At the time, Gale was unhappy with the way Richard Herley’s English novel was adapted. I went back to the novel and saw why it was a difficult task. Hurley’s novel was interesting, but it was a heavily philosophical, literary and at times talky story of banished prisoners who attempted to set up a kind of utopian society on a remote island. What it needed, I felt…was more action!  I more or less started from scratch and the result was that very little was left of both the Joel Gross’s script or Mr. Hurley’s original novel, save the basic concept. Luckily Gale and the executive producer liked what I what done and the movie was given a green light.


TJB: Can you walk us through how you got there?  Was there schooling, was there an agent, was there a pact with the devil? How many scripts do you write, if any, before No Escape?

MG: I’d gone to USC as a graduate student in the 1980’s. Shortly after graduating I started writing. My first project was to co-write a script with a friend from USC who had been hired by Disney. We’d worked together during school and he brought me in to pitch some ideas to the studio. They liked one of our ideas and we went to work. Unfortunately, when we were done with the project the studio decided (as if often the case) that they were not interested in going forward with the project and the script was shelved.

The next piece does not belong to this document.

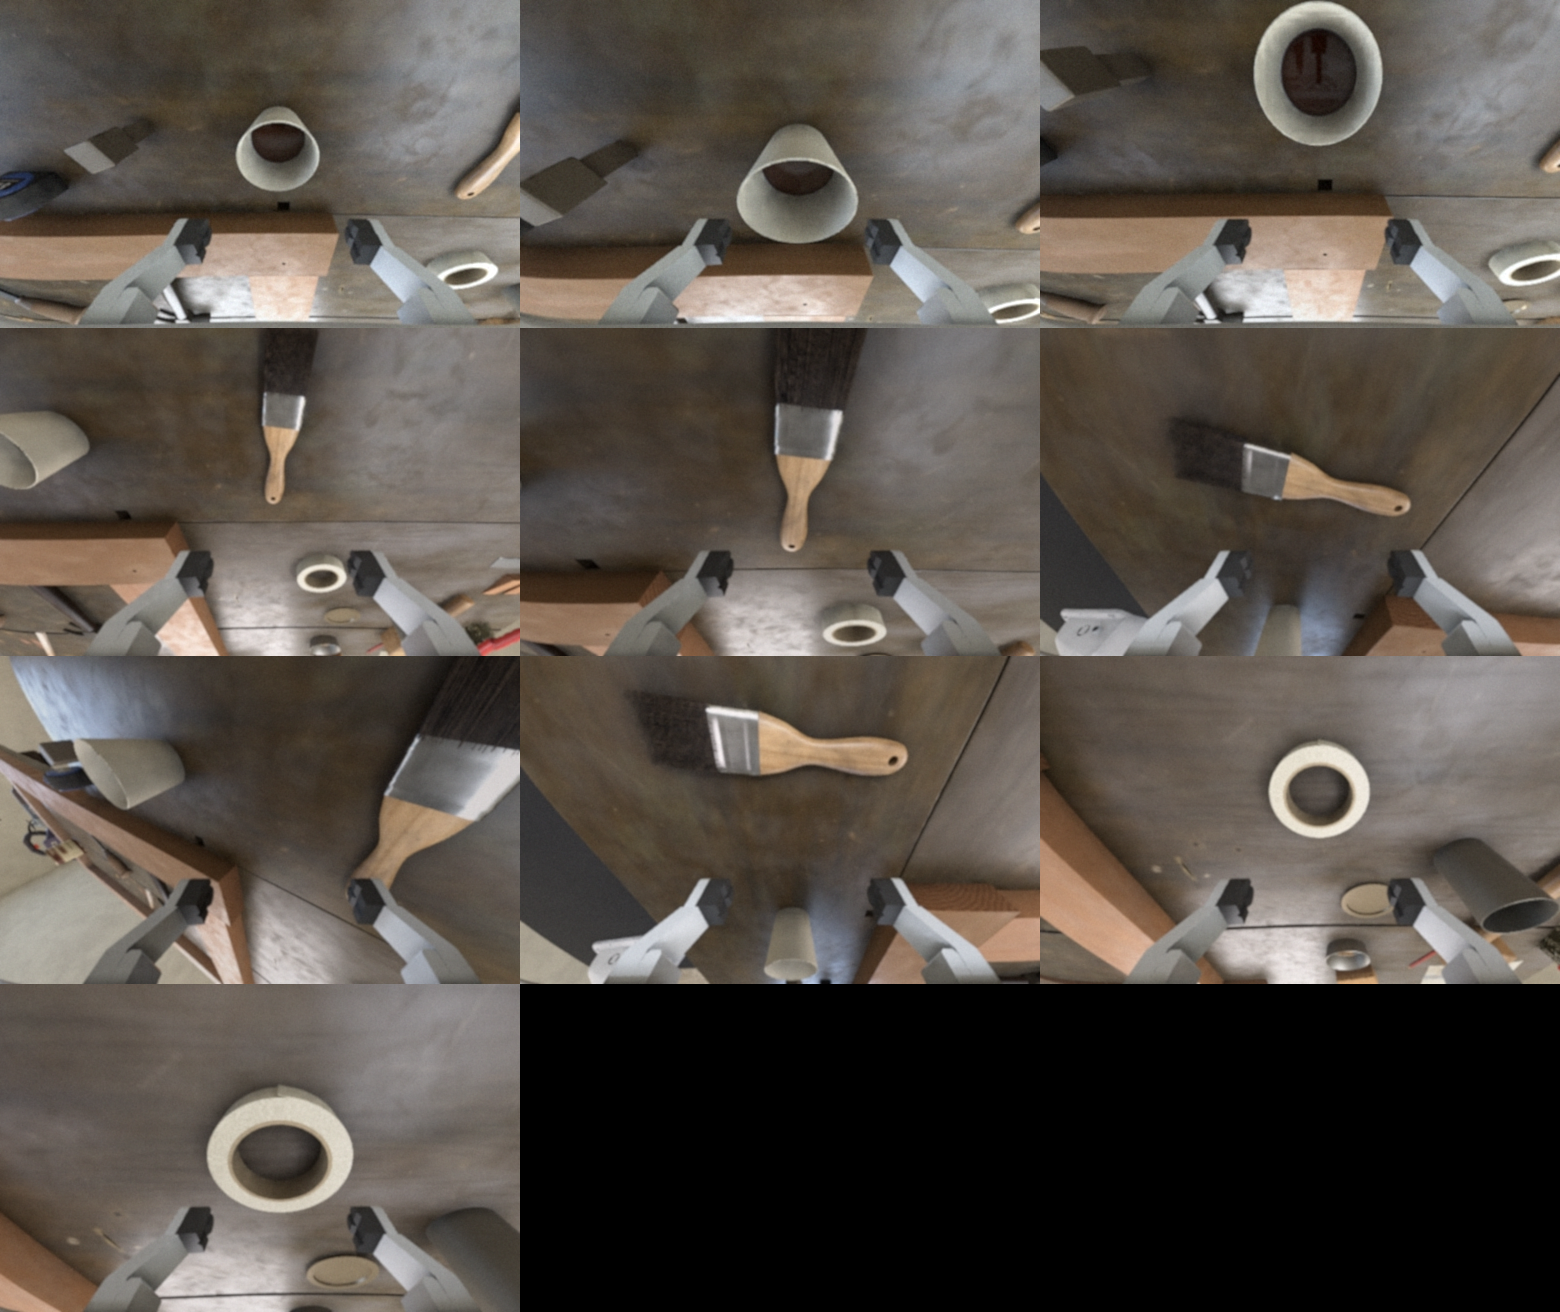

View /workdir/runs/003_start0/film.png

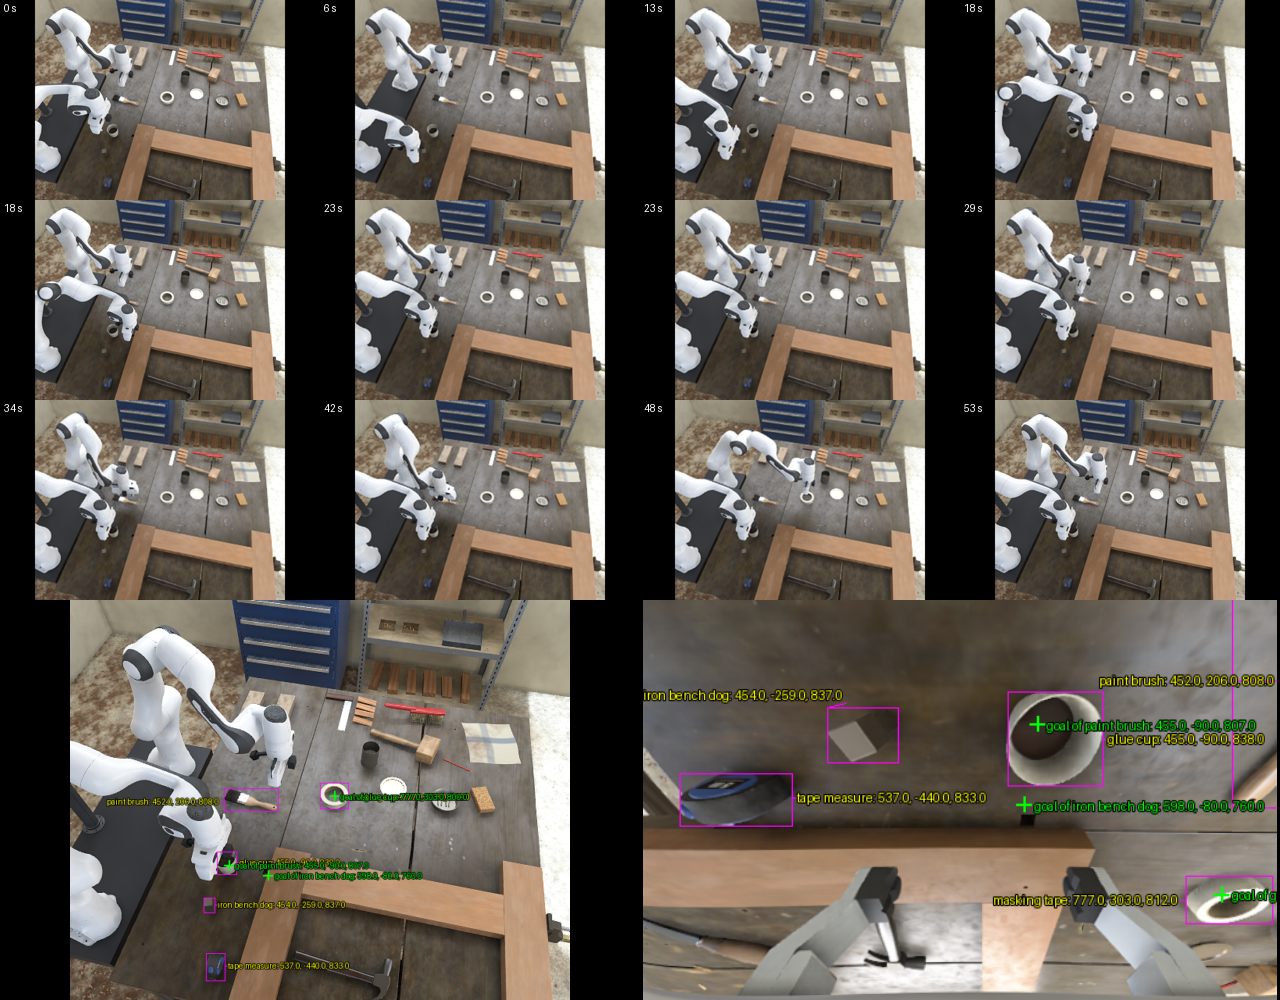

I was on my own and felt I had few options but to write a spec script. It took me more than a year to write the screenplay and quite a while after that to see anything came of it. Agents were distinctly cool to the story of “a crack investigative reporter who is forced into hiding in a small mid-western town when the mob puts a price on his head.” But, when a friend of mine who worked at Jon Davis’ production company at Fox read the script, she liked it. She gave it to her boss and he offered to option the script. Suddenly, now that a deal was on the table, the same agents who scoffed at the script were newly excited about its potential. (What foresight!)

Escape-Ray-Liotta_610From that point on, I was a working writer with an agent. But it was a difficult road. I wrote many, many drafts of The Cover for Paramount, but ultimately it too was shelved. I was at square one again and felt I had few prospects other than to write another spec script. I sat down for more than a year again to write a story. When it was finished I used the material to find a new agent that I thought would fight more aggressively for me. I was lucky and the script sold, in a bidding war, for a more than reasonable sum.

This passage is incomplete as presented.